On the basis of phase 2 and 3 trials, the most common (>10%) adverse reactions in patients receiving 223RaCl2 were nausea, diarrhea, vomiting, and peripheral edema. The most common hematologic abnormalities were anemia, lymphocytopenia, leukopenia, thrombocytopenia, and neutropenia (52). One study reviewed the 1-y clinical experience with 223RaCl2 in 25 mCRPC patients (55). About one-quarter of the cohort completed the entire 6-dose treatment cycle. Advancing soft-tissue disease was the primary reason for the cessation of therapy. Adverse events were mild and manageable. A decline in the serum alkaline phosphatase level was more common than a decline in the PSA level. Another retrospective investigation reviewed the clinical experience after 532 cycles of 223RaCl2 administration in 110 patients (56). That study showed that there were significant reductions in the serum alkaline phosphatase level and pain score and that progression risk was associated with a decrease in the serum PSA doubling time. Simultaneous external-beam radiation therapy was associated with an increased risk of bone marrow failure.
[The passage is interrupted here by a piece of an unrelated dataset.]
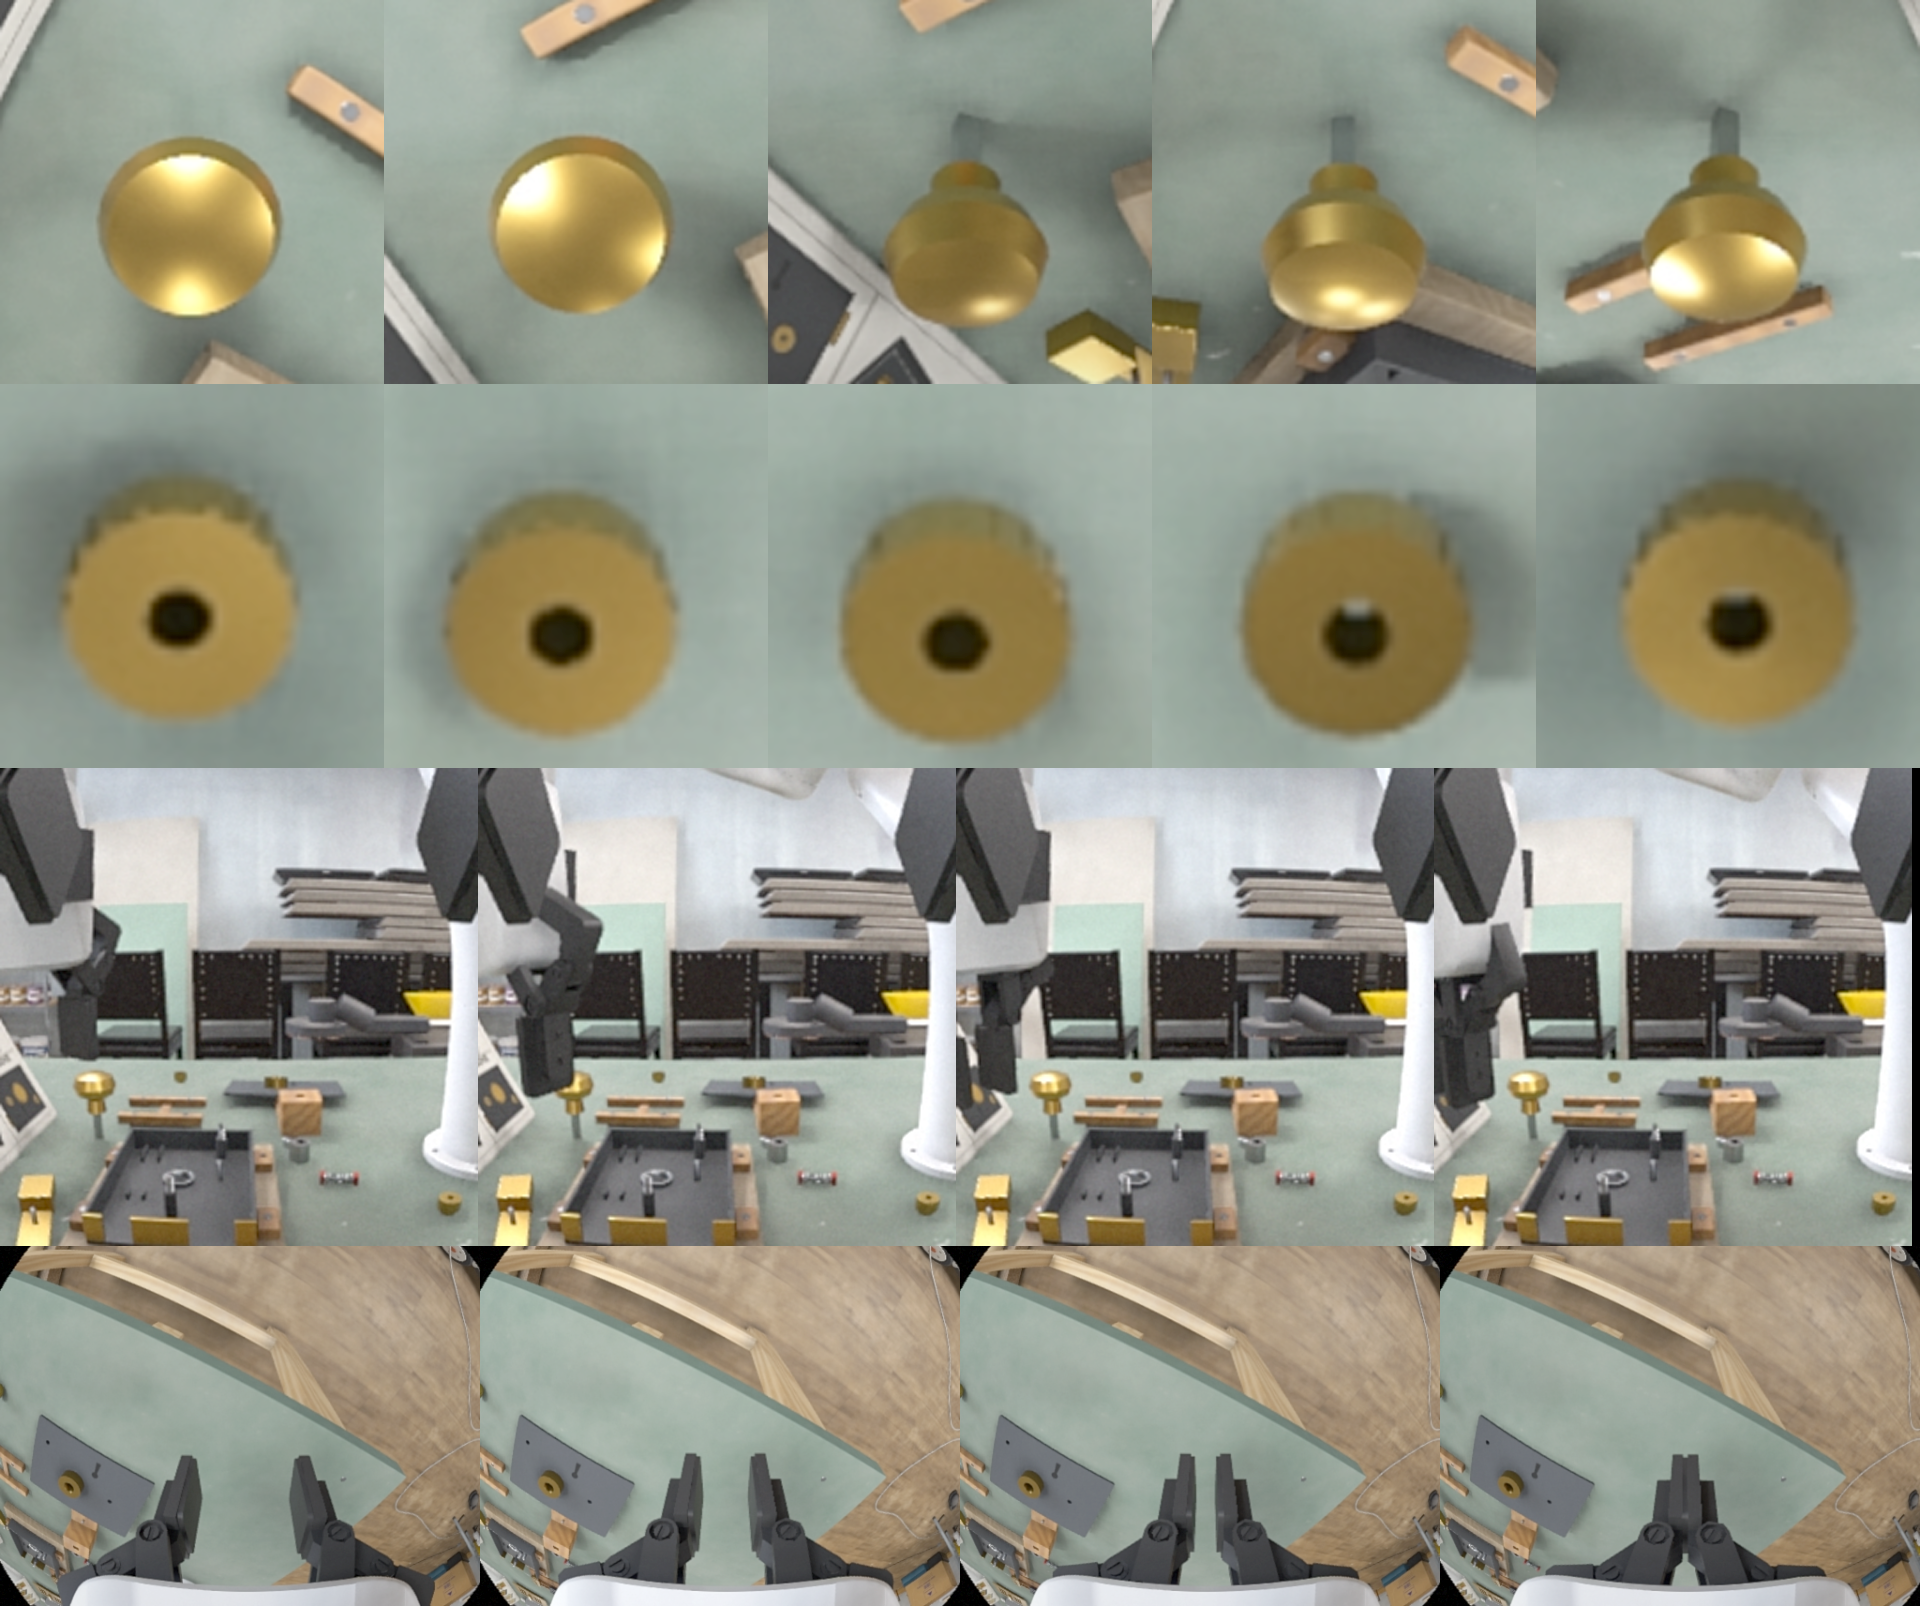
The effectiveness of 223RaCl2 therapy was recently evaluated in relation to skeletal tumor burden on whole-body 18F-NaF PET/CT (57). In 42 patients, skeletal tumor burden indices derived from PET/CT at baseline were highly correlated and were significant independent predictors of OS. In an earlier study, an SUVmax threshold of 10 was shown to exclude nearly all normal bone activity from volumetric calculations (58).
18F-NaF PET provides superior diagnostic performance compared with 99mTc-MDP bone scintigraphy for the evaluation of patients with PC. Radionuclide therapy for painful bone metastases is undergoing a significant resurgence because of the introduction of 223Ra and the use of radiopharmaceuticals in combination with standard chemotherapy. These developments will contribute significantly to the care of patients with PC in the era of personalized and precision medicine (59).
Hossein Jadvar was supported in part by National Institutes of Health grants R01-CA111613, R21-CA142426, R21-EB017568, and P30-CA014089. No other potential conflict of interest relevant to this article was reported.